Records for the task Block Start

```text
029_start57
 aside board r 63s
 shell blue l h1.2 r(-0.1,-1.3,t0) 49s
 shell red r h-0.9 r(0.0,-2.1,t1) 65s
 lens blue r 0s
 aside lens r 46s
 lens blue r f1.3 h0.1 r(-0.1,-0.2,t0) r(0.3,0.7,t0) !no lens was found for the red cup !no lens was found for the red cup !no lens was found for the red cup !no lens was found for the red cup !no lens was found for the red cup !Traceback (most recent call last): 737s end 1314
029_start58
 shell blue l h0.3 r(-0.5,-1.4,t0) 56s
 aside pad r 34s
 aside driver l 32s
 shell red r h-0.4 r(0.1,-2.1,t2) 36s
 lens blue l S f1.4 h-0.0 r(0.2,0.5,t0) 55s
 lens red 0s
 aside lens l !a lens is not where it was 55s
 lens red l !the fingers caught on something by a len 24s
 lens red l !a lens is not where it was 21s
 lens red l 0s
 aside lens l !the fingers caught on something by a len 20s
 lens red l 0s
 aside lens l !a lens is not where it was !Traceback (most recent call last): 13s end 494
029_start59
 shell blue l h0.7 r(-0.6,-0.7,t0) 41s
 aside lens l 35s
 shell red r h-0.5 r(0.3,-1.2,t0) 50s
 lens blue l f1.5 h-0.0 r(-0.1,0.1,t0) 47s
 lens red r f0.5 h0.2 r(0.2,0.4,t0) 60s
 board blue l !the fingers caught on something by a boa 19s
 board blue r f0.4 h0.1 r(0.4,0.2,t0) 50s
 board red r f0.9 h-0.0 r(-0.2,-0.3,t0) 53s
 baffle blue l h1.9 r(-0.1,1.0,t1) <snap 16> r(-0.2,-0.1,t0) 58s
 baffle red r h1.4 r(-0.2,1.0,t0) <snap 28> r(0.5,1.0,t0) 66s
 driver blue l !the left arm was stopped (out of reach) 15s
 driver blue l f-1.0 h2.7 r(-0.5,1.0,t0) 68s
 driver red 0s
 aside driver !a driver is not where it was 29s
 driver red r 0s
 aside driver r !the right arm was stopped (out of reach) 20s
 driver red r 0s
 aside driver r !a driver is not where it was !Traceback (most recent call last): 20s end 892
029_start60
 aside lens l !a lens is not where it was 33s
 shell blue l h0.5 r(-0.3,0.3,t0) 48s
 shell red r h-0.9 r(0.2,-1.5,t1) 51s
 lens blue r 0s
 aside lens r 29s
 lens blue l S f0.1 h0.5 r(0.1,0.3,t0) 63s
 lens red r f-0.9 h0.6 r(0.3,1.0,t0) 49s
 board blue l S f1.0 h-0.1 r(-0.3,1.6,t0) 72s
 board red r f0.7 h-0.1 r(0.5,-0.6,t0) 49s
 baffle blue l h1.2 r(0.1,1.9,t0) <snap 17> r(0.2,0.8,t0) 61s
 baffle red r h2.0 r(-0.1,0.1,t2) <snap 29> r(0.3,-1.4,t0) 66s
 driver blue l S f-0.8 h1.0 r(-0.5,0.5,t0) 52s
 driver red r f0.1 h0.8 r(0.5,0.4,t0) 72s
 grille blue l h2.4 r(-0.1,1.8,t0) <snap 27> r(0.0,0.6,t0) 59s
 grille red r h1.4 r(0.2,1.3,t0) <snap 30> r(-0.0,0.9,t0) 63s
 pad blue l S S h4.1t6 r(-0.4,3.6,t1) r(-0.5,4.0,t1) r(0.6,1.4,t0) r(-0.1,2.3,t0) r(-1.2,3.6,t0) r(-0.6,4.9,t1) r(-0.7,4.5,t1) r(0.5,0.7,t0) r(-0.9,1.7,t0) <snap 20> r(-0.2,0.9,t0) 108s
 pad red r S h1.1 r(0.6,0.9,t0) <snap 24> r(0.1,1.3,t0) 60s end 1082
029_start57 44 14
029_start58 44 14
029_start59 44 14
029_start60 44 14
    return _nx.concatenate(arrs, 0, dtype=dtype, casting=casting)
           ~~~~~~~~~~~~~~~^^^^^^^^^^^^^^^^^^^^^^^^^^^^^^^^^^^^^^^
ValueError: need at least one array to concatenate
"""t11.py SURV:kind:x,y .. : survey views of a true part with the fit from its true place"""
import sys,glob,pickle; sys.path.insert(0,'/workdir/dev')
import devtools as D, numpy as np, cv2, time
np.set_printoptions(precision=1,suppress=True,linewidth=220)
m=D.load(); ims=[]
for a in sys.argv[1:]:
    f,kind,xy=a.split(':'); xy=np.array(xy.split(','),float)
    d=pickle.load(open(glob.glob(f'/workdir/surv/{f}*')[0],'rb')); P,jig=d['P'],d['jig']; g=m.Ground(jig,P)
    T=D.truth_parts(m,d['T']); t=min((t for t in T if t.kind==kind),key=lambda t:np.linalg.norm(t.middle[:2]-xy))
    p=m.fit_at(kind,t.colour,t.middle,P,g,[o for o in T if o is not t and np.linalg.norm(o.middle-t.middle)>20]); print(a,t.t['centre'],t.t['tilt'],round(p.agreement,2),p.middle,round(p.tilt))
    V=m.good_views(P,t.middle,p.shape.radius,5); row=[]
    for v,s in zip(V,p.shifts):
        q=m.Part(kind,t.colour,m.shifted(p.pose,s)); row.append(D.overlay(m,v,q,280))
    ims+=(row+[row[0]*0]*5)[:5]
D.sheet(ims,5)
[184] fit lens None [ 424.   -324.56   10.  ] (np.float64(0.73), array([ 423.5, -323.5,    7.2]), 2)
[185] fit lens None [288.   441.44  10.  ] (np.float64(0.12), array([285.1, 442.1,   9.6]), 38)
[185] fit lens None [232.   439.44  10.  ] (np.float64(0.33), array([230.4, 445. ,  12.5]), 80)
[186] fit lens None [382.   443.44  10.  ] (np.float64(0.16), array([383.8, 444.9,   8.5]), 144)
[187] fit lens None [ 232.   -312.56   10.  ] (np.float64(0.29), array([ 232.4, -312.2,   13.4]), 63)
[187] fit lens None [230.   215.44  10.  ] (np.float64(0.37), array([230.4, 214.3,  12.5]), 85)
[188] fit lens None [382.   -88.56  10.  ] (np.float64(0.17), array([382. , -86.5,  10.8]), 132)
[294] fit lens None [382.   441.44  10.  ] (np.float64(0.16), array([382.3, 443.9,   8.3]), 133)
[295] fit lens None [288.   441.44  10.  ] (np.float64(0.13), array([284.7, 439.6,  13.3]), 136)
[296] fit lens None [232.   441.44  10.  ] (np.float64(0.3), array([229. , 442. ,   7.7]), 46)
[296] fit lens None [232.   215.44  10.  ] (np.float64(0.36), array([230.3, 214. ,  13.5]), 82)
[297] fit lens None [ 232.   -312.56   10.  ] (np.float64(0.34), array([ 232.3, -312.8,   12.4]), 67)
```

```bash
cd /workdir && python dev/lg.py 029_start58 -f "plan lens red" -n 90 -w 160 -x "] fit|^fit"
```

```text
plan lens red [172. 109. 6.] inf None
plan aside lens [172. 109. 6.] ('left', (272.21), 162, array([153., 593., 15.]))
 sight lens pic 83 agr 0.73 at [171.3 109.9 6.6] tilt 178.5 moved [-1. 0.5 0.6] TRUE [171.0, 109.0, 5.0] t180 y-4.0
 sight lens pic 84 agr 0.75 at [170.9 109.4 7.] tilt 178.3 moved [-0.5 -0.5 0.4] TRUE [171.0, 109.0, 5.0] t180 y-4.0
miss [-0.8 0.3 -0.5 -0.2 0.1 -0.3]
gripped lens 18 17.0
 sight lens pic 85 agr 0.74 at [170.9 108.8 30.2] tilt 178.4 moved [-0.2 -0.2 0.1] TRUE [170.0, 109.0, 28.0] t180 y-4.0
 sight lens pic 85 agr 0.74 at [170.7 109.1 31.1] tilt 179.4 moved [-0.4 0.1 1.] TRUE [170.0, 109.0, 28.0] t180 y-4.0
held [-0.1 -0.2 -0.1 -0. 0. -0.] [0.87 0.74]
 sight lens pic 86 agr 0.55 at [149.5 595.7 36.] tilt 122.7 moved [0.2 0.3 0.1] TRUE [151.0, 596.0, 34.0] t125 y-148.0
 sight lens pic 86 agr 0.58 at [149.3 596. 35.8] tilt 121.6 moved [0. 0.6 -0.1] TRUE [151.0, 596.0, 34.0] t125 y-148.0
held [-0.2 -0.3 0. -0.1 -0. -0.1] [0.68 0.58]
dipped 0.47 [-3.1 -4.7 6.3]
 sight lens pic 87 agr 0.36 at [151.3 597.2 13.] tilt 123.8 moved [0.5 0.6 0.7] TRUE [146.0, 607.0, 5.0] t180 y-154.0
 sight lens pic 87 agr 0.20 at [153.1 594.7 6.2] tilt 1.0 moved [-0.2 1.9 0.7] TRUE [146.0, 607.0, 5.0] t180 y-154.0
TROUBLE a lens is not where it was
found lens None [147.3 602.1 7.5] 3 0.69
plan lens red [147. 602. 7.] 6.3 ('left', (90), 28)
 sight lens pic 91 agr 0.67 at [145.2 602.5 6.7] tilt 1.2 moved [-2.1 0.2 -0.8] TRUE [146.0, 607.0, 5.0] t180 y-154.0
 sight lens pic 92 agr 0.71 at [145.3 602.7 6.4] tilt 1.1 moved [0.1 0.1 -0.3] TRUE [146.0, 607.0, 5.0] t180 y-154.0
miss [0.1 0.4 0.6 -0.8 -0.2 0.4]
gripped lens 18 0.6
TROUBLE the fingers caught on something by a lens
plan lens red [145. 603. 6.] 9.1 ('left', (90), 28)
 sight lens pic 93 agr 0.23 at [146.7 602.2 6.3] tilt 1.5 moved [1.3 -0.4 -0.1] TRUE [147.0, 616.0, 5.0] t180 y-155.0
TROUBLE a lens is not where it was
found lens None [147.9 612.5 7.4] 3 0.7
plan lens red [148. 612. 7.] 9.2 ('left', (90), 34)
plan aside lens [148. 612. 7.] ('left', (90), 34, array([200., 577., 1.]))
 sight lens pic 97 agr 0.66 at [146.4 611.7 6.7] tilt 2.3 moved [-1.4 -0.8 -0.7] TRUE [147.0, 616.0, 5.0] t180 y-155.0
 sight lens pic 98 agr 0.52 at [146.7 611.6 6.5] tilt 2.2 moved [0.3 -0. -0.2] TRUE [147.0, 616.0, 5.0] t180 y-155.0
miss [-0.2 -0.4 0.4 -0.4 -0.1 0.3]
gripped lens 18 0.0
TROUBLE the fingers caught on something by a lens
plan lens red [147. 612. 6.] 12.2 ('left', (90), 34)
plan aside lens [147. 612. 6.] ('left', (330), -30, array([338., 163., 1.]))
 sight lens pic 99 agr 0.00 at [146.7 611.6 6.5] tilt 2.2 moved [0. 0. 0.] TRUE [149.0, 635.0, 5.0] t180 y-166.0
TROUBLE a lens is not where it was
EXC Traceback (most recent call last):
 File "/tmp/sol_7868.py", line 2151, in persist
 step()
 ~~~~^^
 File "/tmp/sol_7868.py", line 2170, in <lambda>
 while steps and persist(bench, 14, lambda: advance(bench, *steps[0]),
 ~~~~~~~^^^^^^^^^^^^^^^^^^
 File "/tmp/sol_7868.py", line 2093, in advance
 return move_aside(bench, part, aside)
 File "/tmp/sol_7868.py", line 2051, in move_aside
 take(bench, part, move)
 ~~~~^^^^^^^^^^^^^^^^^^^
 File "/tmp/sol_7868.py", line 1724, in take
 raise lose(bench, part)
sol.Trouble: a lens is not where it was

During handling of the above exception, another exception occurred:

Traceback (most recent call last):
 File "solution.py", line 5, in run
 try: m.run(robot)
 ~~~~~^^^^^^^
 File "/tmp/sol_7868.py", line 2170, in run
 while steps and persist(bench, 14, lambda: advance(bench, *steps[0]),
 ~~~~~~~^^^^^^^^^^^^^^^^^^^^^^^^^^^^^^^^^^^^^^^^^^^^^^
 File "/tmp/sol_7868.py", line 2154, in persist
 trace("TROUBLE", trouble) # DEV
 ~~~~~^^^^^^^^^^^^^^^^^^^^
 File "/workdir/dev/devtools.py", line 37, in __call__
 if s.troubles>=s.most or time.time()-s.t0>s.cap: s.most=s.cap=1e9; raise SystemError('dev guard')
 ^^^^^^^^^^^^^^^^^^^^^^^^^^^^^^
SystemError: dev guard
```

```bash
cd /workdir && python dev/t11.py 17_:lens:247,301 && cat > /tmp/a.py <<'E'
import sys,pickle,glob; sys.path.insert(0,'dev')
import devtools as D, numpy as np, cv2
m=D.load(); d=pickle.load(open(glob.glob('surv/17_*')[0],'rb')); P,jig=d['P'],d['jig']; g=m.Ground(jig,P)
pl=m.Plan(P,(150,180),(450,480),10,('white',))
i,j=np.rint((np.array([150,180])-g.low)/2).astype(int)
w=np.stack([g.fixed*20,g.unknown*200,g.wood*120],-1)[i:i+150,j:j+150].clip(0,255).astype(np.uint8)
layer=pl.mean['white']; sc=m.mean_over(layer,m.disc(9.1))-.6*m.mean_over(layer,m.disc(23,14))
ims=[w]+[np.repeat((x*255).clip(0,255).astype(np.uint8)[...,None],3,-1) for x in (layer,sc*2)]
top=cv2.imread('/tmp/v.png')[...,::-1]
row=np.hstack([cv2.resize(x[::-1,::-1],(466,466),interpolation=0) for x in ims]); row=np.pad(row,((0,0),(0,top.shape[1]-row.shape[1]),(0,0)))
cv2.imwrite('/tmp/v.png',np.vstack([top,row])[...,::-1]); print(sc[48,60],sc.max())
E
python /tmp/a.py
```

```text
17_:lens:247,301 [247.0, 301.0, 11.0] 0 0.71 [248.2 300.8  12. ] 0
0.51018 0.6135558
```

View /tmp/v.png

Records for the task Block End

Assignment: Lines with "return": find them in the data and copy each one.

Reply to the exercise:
    return _nx.concatenate(arrs, 0, dtype=dtype, casting=casting)
 return move_aside(bench, part, aside)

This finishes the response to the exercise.